Cuomo announces drive-through testing sites, waiving park fees

New York Gov. Andrew Cuomo announced drive-through coronavirus testing sites on Long Island, Staten Island and in Rockland County, among other measures he’s taking to combat the outbreak. 

Cuomo also said at a Monday press conference that he’s waiving all state park fees so that people are more encouraged to spend time outside in less densely packed areas.

In addition, Cuomo announced that at least 50 percent of state and local government employees must now work from home, and he said private businesses in the state should conduct the same practice when possible.

Eerie quiet at D.C. travel hub

The Main Hall of Washington’s Union Station, a major transportation hub in the nation’s capital, is mainly empty on Monday morning. Patrick Semansky / AP

VA records one death from coronavirus, 25 positive test results

The Department of Veterans Affairs says it has administered more than 100 tests for COVID-19, and recorded four positive results, 21 presumptive positive results and one death.

The death occurred on March 14 in the Portland, Oregon, VA system. The four confirmed cases are in Palo Alto, California; Southern Nevada; Denver and Maine.

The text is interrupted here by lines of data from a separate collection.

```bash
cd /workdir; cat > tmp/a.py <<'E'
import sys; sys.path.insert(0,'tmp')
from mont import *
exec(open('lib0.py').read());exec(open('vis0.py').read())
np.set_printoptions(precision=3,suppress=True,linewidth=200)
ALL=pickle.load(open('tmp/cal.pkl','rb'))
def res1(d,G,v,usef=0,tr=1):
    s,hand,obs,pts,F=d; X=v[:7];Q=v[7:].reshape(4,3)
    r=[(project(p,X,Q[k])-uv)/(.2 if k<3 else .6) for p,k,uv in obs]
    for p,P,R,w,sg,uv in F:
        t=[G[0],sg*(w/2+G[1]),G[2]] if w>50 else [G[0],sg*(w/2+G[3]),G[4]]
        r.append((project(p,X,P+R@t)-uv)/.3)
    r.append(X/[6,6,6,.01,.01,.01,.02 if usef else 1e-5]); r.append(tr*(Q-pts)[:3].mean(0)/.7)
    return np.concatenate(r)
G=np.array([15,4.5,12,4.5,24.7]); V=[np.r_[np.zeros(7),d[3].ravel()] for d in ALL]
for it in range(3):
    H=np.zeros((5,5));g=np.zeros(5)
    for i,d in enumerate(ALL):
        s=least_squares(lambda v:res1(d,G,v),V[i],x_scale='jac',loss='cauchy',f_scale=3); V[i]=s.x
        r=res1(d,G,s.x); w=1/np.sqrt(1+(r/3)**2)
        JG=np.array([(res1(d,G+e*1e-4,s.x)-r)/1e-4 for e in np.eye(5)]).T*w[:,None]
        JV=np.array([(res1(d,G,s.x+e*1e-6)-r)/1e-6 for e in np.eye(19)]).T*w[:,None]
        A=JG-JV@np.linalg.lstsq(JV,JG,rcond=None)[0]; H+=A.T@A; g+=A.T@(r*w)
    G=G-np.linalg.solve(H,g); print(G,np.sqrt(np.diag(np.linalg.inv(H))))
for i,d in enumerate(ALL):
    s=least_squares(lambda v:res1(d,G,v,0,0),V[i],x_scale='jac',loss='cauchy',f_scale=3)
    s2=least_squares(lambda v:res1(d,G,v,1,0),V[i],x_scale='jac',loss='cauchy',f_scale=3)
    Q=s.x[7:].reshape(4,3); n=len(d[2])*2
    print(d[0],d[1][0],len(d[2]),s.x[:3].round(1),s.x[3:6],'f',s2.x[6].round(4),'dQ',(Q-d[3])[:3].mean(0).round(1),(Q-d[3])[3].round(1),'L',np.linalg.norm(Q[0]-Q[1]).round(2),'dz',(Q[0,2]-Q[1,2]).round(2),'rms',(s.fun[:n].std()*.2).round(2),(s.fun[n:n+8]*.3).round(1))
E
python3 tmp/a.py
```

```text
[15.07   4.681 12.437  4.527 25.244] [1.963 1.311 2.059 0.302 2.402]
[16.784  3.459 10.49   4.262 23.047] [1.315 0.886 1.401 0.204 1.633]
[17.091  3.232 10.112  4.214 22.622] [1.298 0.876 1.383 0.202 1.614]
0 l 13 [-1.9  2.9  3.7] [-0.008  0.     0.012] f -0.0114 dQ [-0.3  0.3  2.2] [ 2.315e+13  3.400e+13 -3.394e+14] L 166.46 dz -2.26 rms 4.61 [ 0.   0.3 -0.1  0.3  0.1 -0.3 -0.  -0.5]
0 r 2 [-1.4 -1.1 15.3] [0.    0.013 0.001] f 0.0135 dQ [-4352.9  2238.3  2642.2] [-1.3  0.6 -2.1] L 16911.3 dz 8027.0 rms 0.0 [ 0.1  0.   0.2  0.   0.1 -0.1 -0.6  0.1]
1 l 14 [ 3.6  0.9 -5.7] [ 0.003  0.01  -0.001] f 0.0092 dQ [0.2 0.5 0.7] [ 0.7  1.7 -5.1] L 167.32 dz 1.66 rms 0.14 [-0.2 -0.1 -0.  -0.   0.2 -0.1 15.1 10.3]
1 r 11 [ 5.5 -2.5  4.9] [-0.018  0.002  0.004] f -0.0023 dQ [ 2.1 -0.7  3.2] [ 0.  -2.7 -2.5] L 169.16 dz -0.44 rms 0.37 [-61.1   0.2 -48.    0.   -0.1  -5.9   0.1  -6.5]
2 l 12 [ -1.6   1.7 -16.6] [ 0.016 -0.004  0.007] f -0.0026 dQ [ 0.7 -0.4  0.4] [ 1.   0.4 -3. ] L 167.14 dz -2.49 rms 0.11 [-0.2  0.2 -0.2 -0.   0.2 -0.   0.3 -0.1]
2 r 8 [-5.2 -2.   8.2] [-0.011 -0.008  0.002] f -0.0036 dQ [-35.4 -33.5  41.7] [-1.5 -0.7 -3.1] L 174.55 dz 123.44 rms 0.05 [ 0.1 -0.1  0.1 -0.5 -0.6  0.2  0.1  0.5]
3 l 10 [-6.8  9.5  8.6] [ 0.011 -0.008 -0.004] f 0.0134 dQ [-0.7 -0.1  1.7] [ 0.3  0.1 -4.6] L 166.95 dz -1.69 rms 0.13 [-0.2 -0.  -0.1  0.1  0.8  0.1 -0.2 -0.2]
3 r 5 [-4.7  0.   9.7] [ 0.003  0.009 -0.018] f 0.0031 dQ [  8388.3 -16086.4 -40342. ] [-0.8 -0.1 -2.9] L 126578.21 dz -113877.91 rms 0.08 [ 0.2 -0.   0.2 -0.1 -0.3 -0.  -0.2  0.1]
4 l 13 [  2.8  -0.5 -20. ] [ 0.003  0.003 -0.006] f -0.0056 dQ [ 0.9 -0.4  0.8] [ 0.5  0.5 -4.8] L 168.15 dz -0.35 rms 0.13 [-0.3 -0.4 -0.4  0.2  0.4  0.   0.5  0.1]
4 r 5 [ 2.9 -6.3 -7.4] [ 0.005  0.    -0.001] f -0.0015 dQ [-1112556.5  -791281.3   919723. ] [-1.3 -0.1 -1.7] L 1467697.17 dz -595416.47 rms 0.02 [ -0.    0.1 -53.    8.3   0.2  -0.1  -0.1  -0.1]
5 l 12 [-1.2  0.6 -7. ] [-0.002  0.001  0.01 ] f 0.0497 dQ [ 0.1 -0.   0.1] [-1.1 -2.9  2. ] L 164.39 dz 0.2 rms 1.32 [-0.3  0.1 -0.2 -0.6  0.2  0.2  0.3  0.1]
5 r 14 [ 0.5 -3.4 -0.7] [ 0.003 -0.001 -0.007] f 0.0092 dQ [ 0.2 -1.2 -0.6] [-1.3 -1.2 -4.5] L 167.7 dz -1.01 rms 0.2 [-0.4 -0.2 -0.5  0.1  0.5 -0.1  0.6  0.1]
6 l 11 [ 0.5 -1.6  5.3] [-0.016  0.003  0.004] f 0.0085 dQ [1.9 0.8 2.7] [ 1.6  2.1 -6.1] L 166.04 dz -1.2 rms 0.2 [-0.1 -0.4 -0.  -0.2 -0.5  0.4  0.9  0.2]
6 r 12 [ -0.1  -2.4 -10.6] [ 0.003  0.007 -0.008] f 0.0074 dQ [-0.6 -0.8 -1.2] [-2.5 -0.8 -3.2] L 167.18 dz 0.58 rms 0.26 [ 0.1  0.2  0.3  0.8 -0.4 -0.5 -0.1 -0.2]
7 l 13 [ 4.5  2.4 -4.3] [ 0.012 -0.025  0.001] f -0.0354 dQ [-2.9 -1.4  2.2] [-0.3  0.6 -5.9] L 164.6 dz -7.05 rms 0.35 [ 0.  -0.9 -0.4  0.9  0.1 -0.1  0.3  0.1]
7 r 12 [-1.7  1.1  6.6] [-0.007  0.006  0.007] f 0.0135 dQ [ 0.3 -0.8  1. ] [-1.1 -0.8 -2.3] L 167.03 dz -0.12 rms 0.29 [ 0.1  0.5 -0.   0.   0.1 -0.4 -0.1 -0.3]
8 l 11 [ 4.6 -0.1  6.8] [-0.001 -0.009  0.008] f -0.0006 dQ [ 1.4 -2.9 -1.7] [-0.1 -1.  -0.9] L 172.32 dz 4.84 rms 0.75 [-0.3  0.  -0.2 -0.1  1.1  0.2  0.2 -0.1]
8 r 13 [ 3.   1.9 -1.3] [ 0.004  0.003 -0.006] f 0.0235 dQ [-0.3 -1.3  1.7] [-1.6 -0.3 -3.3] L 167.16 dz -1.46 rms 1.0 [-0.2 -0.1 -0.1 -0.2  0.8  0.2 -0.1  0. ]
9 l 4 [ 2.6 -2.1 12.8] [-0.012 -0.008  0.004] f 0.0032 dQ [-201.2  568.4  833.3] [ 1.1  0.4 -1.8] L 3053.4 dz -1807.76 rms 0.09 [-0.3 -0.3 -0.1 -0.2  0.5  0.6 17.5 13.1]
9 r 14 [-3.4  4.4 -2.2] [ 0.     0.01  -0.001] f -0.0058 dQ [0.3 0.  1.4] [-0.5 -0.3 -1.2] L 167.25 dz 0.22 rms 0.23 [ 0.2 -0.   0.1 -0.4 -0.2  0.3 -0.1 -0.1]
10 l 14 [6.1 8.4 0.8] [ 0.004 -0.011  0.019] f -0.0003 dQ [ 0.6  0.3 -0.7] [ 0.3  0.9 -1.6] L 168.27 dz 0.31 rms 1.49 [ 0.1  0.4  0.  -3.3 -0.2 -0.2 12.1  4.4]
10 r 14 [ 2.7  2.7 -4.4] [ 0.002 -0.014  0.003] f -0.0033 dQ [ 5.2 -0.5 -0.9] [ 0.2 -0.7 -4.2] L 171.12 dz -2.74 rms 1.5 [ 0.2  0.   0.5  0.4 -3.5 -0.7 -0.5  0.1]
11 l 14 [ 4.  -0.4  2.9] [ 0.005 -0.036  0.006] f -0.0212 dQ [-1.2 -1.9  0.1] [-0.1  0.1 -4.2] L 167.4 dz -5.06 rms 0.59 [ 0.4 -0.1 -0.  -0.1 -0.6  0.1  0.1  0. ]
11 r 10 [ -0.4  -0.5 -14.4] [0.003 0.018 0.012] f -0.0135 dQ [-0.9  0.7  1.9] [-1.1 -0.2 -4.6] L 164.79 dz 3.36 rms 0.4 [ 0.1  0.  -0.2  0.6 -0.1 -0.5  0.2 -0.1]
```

Two of the patients are home quarantined and two are inpatients.

The 21 presumptive positive cases, meaning positive pending Centers for Disease Control confirmation, are in New Orleans, Denver, Portland (Oregon), Washington State, Atlanta, Fresno, Sioux Falls, San Francisco, New York City, Tucson, Vermont, Cleveland and New York’s Hudson Valley.

The VA urges “any Veteran with symptoms such as fever, cough or shortness of breath [to] immediately contact their local VA facility. VA urges Veterans to call before visiting – you can find contact information for your closest VA facility.”